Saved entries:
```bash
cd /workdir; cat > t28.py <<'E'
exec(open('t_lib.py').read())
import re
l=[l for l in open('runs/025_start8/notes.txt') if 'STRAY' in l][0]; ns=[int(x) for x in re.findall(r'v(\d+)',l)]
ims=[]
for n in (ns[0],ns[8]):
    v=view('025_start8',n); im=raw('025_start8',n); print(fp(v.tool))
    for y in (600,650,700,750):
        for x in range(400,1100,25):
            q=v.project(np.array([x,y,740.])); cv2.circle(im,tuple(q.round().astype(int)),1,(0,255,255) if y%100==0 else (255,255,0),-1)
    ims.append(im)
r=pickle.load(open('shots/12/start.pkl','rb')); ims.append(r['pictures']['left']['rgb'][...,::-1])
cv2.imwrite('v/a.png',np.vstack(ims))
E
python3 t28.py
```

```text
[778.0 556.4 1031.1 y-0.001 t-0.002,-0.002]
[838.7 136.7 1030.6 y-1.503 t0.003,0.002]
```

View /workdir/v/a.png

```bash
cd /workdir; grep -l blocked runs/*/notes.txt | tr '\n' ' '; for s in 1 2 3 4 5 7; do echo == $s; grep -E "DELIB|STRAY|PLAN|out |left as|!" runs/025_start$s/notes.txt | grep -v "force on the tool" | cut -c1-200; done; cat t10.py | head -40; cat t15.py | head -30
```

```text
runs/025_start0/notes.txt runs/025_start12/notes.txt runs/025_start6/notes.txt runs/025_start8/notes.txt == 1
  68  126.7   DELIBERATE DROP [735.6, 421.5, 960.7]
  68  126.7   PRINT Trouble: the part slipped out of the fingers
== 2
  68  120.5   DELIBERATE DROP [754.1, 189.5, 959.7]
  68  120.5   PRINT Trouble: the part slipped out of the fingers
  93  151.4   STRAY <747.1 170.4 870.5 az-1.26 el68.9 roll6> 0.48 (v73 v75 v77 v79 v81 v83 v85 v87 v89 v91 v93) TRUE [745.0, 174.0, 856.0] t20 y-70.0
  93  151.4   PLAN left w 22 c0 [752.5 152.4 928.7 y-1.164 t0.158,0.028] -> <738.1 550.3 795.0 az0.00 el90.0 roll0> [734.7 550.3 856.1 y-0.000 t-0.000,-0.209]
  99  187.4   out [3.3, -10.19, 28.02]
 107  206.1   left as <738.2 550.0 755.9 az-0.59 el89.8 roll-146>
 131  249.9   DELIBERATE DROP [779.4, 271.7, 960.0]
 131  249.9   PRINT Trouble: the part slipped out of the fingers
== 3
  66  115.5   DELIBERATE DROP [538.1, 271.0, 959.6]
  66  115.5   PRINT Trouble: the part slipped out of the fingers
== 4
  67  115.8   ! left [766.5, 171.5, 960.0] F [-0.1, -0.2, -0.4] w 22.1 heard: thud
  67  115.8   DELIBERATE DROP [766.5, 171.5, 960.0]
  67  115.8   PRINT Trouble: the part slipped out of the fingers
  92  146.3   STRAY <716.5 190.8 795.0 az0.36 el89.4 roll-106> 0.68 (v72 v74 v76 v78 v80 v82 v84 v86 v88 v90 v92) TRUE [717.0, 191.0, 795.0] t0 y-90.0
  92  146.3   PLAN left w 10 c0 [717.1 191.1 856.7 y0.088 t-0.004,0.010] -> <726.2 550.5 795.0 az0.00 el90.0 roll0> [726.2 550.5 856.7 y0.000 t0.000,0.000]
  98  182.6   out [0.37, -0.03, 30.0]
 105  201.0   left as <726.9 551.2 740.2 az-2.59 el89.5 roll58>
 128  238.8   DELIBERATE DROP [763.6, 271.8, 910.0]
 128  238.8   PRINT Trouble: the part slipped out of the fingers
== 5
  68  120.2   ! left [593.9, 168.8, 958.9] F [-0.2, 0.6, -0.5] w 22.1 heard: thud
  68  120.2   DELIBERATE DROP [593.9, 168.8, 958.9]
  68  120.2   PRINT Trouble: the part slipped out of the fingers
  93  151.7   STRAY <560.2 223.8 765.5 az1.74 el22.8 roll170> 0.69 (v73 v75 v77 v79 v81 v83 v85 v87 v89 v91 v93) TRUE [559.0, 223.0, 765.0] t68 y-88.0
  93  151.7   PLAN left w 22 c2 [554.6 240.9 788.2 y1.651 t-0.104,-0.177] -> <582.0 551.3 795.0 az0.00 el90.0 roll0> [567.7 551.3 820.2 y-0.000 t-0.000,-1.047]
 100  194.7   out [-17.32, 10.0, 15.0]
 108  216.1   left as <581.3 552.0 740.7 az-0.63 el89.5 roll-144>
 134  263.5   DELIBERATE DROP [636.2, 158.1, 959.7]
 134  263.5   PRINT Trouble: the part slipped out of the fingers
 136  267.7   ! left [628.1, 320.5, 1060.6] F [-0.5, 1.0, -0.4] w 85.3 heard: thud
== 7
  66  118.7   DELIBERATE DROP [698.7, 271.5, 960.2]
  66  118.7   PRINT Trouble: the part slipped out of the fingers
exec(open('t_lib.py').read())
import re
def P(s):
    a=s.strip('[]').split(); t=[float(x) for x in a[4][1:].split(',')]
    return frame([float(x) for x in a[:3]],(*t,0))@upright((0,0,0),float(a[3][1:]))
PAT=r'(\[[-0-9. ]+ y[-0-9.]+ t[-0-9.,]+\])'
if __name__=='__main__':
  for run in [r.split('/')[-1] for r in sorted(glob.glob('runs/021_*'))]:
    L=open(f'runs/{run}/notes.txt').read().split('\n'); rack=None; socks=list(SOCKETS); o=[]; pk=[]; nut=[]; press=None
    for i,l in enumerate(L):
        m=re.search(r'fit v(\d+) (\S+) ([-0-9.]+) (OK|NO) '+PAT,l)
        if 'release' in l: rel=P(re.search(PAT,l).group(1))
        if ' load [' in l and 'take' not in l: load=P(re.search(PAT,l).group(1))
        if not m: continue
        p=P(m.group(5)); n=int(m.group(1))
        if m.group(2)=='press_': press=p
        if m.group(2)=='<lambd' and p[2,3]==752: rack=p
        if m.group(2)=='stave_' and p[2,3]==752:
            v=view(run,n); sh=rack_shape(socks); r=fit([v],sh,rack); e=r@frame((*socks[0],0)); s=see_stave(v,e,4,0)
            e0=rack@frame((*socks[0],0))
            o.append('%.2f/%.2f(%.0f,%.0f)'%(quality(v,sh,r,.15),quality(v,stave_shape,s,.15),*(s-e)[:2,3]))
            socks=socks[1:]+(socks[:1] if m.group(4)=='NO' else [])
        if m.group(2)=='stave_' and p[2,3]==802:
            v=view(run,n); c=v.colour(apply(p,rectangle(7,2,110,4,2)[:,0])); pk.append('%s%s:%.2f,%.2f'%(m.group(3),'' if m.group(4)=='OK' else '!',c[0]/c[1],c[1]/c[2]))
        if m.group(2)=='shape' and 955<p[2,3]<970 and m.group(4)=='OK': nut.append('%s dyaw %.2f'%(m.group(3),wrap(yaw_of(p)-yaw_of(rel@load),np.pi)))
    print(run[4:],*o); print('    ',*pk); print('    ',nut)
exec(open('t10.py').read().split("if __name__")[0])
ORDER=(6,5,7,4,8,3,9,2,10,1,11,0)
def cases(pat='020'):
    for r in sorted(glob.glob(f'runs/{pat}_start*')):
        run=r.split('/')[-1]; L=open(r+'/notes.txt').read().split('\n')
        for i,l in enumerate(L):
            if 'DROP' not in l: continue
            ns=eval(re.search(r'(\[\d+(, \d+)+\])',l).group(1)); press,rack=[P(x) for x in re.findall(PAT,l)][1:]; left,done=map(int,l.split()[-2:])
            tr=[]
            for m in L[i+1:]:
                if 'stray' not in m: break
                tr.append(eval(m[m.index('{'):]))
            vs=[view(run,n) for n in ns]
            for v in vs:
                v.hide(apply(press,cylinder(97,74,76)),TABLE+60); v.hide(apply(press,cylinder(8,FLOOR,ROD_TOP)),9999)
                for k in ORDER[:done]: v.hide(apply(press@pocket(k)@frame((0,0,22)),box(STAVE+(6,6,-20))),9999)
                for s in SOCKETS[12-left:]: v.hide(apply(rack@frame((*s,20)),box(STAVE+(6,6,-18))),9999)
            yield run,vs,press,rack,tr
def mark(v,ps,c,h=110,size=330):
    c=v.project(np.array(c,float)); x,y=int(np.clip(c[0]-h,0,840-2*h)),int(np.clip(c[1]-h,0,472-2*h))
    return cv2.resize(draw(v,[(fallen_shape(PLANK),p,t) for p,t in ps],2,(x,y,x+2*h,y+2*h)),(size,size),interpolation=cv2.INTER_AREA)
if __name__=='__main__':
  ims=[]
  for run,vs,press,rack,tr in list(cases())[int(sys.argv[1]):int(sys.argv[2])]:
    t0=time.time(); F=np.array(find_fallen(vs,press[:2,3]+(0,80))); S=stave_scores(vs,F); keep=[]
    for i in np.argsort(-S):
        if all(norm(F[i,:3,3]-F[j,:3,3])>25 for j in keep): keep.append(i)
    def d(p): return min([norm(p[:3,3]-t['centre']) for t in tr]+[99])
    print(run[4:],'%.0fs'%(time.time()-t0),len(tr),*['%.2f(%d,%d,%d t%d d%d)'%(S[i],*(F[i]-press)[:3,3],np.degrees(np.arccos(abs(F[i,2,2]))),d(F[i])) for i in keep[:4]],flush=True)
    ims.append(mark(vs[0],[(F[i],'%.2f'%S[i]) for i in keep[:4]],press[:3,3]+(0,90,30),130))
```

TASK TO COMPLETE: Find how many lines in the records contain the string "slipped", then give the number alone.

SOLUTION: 9